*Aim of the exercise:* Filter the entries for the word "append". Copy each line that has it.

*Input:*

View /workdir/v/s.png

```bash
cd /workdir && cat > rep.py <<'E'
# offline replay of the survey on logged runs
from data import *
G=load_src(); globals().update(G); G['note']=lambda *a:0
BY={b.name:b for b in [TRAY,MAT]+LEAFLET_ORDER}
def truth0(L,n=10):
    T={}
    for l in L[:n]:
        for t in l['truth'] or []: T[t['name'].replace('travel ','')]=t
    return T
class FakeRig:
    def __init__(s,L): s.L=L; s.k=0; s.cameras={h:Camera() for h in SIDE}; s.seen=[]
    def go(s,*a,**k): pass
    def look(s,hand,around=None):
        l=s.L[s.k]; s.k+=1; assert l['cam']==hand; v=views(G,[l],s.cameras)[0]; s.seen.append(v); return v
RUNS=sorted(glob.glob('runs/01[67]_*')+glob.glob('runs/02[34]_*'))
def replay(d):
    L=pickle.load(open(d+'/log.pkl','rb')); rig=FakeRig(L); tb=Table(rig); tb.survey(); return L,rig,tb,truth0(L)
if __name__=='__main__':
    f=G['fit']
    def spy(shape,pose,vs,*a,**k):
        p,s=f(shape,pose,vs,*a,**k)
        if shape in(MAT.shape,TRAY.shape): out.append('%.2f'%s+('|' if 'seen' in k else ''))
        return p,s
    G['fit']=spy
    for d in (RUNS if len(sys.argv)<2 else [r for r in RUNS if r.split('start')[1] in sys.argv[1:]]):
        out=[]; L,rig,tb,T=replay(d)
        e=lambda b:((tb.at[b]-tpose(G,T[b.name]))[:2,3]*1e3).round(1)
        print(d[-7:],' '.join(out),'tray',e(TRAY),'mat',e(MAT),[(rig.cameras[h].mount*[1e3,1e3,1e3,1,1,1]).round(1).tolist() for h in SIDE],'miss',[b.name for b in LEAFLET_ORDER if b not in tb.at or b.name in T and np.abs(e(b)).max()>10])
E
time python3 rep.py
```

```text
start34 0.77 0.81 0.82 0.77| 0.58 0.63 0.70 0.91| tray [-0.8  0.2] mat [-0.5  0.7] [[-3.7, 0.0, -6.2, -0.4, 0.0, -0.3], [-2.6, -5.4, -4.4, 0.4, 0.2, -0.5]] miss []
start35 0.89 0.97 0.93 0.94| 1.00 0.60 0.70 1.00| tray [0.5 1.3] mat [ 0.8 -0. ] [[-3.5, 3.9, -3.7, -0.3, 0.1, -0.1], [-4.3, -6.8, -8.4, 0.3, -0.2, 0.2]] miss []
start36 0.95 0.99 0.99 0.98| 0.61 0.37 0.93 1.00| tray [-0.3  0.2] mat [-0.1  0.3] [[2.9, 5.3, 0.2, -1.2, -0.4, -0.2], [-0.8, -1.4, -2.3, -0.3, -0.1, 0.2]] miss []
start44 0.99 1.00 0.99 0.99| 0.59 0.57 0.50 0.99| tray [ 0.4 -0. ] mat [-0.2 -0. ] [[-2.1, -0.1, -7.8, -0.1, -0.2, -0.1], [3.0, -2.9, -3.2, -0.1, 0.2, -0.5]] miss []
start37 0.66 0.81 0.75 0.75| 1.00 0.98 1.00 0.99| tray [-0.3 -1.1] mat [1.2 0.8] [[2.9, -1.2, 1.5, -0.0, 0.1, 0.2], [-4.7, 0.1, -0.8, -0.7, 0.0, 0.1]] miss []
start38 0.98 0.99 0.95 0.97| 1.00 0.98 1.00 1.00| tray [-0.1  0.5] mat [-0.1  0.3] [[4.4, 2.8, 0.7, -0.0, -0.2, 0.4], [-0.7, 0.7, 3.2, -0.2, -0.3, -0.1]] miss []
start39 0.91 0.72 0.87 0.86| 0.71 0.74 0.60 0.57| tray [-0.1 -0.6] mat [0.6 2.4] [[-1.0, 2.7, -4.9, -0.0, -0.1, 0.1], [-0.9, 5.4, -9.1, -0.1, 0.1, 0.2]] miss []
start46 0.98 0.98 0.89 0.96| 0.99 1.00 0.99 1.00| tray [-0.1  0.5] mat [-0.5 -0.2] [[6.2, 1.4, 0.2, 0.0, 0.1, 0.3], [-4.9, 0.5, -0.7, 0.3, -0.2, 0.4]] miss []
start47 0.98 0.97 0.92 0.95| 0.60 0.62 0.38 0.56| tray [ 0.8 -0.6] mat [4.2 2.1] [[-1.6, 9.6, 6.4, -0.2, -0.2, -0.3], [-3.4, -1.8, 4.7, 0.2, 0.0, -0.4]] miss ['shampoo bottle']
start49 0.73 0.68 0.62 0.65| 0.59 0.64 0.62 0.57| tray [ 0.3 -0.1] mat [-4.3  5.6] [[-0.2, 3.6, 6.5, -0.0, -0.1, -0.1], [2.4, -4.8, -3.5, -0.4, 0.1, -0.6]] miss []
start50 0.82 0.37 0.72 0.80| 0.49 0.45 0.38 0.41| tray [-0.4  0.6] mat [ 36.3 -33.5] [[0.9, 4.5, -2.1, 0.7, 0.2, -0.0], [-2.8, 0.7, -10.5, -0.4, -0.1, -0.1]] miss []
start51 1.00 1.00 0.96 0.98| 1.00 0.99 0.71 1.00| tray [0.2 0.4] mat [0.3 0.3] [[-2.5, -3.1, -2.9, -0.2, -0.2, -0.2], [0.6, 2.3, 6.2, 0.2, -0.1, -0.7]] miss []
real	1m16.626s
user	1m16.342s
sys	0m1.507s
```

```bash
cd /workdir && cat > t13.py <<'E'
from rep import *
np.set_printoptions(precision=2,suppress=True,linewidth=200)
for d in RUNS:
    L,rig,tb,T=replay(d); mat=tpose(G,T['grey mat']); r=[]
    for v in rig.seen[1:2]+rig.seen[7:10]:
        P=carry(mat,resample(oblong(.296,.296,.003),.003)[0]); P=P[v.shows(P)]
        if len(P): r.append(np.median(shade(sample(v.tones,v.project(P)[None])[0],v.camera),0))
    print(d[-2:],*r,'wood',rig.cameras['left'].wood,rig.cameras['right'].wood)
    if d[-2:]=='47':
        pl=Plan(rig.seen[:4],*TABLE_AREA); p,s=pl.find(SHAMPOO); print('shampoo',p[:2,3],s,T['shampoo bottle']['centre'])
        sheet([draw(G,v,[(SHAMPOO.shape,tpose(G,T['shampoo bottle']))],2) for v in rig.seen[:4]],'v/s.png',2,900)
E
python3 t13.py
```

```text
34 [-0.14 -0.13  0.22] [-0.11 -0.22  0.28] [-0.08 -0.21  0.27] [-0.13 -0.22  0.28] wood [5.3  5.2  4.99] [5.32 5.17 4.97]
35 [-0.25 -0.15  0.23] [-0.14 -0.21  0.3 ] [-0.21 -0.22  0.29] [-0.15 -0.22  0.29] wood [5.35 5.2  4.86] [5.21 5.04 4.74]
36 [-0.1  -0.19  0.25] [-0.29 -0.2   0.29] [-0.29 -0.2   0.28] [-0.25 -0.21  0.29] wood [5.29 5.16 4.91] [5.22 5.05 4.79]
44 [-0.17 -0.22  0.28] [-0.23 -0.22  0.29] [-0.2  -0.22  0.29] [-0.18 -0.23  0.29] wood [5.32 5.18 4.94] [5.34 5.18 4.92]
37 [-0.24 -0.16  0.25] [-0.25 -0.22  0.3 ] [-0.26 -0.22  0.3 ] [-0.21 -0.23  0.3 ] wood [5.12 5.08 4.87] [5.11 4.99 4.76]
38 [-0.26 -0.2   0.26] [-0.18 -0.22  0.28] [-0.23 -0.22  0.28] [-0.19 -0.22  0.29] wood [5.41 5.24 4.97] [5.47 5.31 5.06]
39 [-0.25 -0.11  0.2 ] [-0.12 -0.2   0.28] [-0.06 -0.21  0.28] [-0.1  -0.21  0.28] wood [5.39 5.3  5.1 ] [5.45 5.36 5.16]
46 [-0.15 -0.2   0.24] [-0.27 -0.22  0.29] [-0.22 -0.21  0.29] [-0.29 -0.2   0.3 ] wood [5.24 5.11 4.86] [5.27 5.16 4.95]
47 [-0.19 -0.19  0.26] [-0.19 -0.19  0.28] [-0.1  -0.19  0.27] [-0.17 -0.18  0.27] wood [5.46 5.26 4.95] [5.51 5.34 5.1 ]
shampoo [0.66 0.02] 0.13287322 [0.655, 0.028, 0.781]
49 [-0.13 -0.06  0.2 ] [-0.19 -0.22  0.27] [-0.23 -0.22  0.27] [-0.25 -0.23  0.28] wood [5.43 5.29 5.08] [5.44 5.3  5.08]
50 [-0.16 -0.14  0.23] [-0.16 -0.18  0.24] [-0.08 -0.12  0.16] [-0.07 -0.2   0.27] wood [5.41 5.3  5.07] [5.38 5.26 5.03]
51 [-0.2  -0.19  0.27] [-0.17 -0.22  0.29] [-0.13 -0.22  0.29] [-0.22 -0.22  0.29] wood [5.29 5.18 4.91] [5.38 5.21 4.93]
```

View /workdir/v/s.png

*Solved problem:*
        l=s.L[s.k]; s.k+=1; assert l['cam']==hand; v=views(G,[l],s.cameras)[0]; s.seen.append(v); return v
        if shape in(MAT.shape,TRAY.shape): out.append('%.2f'%s+('|' if 'seen' in k else ''))
        if len(P): r.append(np.median(shade(sample(v.tones,v.project(P)[None])[0],v.camera),0))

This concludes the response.